July Fourth is almost here.
It’s time to celebrate freedom, independence, and America’s birthday with new environmental, social, governance policies and federal regulations to make your hot dogs, hamburgers, and backyard fireworks more expensive. Ironically, just as Americans gather to remember our declared independence from King George’s overreach, the Biden administration will be embracing new European-style climate-control rules that have proven just as tyrannical.
Under President Biden’s proposed rule, U.S. companies must issue annual ESG reports for shareholders. The idea is to help investors invest in companies that share their environmental goals and supposed social values, which sounds harmless on its face, but as stricter ESG and emissions reporting requirements steer investment dollars away from energy companies, agricultural firms, and some food processors, the American consumer will ultimately pay the price at every grocery store from sea to shining sea.
ESG investors will pressure food processing companies, for example, to buy food only from farmers who can afford pricey emissions tracking equipment and high-priced ESG auditors, and who adopt expensive, dubiously sustainable farming practices. As the chairman of Coller Capital, a massive ESG investing network that oversees $69 trillion, proudly announced: “Cows are the new coal, and we can’t meet our climate goals without addressing them.”
And to “address them,” ESG-minded firms will squeeze farmers to curb their emissions by adopting labor-intensive regenerative agriculture practices, using naturally sourced fertilizers, and culling herds that emit too much methane. Taking these steps will increase farming costs, decrease harvests, and reduce meat supply. Farmers facing higher costs to cover their carbon tracks, smaller herds, and limited harvests combined with the economic law of supply and demand can only equal higher prices for consumers in the checkout line and food shortages.
If you don’t believe me, just ask Europe.
European governments began imposing stringent ESG requirements several years ago and their people have been hamstrung by food shortages, rampant price hikes, and environmental taxes ever since. To meet climate goals, Ireland, for example, will address its “new coal problem” by needlessly slaughtering 200,000 cattle. The Netherlands opted for spending billions of dollars to buy farmland and convincing farmers to stop farming. More generally, Europe’s high carbon taxes forced European fertilizer producers to buy from the American heartland where natural gas is plentiful and carbon emissions remain untaxed.
But Europe’s farmers will no longer benefit from cheaper, American-made fertilizer because the European Union has levied new carbon emissions import taxes.
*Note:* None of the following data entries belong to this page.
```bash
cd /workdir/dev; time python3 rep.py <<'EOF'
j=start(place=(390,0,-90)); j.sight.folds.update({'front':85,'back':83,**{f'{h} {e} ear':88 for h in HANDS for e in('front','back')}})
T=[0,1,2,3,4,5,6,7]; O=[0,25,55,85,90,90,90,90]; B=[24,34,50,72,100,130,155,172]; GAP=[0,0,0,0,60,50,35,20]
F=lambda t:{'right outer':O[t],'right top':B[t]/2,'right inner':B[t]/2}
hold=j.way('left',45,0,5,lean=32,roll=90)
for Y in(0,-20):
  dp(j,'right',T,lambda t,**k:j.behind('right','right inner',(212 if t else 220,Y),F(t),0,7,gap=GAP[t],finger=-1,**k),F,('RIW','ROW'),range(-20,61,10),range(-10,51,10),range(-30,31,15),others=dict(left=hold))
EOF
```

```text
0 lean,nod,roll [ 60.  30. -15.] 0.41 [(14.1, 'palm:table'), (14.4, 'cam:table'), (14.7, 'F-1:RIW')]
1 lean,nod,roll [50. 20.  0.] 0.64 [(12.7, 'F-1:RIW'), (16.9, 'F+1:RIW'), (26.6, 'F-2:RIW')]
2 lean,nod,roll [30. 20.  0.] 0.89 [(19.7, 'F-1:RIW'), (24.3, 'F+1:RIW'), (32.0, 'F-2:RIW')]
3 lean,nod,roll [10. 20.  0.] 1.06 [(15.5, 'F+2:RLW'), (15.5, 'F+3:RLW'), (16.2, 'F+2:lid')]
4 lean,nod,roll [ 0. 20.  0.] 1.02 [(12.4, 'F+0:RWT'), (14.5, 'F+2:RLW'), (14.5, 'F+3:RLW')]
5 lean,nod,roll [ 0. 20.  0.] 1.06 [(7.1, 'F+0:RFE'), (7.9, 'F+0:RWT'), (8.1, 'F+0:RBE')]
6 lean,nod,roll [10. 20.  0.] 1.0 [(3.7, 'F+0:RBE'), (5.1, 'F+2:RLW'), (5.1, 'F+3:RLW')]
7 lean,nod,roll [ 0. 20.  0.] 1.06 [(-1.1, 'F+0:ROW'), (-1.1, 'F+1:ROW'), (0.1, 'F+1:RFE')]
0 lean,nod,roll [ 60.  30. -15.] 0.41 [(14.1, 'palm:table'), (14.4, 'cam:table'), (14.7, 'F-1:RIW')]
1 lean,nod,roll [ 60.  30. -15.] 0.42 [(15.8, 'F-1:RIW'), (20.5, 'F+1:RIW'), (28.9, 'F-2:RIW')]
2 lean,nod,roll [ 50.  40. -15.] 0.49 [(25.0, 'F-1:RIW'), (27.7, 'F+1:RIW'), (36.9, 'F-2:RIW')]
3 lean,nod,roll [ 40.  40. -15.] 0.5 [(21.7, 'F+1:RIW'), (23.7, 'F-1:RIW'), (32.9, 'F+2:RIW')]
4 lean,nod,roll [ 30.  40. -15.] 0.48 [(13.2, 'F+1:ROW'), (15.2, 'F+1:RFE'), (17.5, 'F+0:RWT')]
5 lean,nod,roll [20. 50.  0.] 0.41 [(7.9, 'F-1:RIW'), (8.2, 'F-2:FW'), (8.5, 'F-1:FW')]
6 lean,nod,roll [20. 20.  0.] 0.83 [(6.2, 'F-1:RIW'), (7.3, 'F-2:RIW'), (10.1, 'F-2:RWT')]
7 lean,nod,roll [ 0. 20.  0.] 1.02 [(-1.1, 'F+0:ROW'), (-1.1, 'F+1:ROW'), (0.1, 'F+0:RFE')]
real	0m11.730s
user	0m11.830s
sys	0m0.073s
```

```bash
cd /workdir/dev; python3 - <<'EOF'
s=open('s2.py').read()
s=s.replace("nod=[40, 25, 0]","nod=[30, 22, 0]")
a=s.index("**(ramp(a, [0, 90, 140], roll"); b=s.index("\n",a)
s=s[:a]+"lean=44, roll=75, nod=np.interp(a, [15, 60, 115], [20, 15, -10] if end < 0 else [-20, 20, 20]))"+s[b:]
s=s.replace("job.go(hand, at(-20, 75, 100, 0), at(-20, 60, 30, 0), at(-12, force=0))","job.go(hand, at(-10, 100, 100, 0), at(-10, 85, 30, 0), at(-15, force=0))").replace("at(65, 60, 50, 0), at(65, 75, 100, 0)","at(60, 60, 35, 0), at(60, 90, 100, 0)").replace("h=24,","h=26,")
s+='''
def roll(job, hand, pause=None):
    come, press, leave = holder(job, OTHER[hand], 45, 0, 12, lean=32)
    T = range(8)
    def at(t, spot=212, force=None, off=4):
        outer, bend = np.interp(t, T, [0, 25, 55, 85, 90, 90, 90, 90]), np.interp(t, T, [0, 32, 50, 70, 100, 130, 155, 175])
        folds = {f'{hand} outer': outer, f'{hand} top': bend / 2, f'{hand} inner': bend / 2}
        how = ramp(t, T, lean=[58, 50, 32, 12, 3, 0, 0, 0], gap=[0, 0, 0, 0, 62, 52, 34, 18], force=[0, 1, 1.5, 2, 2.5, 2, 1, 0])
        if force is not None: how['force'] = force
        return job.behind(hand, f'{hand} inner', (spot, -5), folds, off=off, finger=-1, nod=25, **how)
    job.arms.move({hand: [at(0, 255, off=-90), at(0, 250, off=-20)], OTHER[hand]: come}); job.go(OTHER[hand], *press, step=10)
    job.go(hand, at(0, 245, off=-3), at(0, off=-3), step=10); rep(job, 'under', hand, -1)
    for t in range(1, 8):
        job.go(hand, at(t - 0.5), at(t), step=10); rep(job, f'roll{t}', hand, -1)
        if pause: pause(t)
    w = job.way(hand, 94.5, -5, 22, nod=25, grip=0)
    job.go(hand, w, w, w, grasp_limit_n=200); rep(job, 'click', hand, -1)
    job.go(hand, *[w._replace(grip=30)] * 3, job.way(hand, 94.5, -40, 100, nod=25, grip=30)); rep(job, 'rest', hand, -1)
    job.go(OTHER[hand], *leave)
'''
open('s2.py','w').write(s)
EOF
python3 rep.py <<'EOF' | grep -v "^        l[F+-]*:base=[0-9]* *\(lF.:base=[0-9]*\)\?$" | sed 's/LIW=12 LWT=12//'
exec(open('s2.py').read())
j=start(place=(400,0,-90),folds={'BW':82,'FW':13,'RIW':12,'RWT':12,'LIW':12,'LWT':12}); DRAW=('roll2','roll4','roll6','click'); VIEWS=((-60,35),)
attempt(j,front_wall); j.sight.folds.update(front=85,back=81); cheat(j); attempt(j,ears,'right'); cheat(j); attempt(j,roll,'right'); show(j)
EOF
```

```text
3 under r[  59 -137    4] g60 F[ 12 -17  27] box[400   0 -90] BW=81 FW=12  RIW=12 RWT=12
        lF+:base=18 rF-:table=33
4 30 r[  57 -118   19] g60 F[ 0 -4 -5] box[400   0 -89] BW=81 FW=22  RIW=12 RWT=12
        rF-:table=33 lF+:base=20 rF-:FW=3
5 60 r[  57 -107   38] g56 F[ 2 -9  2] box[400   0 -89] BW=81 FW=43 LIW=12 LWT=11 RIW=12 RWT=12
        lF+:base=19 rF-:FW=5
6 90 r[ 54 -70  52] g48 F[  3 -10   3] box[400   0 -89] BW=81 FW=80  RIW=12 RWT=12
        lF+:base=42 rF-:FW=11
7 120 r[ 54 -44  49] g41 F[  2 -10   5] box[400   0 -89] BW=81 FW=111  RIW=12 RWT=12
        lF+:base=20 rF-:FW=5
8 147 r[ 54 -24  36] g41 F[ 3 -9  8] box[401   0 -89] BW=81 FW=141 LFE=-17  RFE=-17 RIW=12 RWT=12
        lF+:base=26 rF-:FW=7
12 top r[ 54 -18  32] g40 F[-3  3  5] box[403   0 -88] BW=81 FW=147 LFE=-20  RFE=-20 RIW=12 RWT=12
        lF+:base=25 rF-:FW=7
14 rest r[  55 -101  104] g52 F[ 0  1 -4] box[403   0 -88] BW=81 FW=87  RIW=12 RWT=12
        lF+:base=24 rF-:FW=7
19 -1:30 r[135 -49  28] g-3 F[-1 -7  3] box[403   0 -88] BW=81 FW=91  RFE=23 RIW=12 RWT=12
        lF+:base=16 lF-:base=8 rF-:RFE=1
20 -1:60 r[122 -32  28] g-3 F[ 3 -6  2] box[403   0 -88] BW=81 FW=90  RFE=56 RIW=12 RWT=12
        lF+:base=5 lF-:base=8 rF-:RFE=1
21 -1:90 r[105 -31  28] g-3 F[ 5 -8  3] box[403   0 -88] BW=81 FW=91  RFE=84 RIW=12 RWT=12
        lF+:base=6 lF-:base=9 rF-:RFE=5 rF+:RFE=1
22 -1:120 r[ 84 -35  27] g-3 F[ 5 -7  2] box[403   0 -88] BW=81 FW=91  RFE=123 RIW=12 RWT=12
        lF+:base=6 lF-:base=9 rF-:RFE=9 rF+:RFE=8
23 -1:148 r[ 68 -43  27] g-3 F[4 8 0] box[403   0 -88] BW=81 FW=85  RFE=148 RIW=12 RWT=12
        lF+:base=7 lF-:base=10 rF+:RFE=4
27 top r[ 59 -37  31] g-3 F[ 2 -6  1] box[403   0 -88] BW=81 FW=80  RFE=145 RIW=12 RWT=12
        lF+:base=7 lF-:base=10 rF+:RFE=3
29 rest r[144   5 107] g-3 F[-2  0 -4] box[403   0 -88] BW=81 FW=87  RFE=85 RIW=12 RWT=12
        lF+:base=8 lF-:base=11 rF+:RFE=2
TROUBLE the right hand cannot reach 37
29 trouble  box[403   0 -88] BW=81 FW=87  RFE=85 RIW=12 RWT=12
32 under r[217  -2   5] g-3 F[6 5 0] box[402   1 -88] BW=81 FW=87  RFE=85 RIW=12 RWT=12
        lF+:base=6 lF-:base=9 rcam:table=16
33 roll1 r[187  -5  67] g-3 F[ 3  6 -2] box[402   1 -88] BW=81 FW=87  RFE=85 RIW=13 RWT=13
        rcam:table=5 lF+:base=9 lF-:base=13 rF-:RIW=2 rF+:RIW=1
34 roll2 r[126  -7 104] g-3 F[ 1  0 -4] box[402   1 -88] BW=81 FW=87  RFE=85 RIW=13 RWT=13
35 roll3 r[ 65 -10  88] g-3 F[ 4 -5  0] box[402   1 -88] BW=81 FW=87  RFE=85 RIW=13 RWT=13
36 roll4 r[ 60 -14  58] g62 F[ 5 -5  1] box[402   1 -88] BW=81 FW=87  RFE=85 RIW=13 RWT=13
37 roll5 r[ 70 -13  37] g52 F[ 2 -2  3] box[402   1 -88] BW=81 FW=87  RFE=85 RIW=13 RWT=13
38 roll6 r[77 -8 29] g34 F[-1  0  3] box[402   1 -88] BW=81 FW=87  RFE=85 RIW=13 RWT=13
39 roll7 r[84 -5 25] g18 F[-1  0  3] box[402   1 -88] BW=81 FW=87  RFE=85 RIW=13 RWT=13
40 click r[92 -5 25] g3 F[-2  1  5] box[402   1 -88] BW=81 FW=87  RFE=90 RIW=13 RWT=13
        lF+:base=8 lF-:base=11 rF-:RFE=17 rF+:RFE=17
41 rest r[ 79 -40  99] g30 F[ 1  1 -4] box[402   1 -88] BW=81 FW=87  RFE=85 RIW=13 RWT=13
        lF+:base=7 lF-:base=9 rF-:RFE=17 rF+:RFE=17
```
President Biden chose to follow these and other disastrous examples when he signed his John Hancock and rejoined the Paris Climate Accords in 2021. Since then, American families have been scrimping their way through the highest food-price inflation in half a century. But the Biden administration wants even higher prices with its allegiance to European climate ideology, misguided ESG mandates, and proposal to quadruple the estimated “social cost of carbon” to $190 per metric ton. Accounting for that alleged carbon cost would make next year’s July Fourth barbecue at least 77% more expensive. A hamburger will cost double what it does today. And 15% more for deli potato salad and a store-bought apple pie.
As the parades and fireworks remind us, America declared its independence from European rule once before. It looks like it may be time to do so again.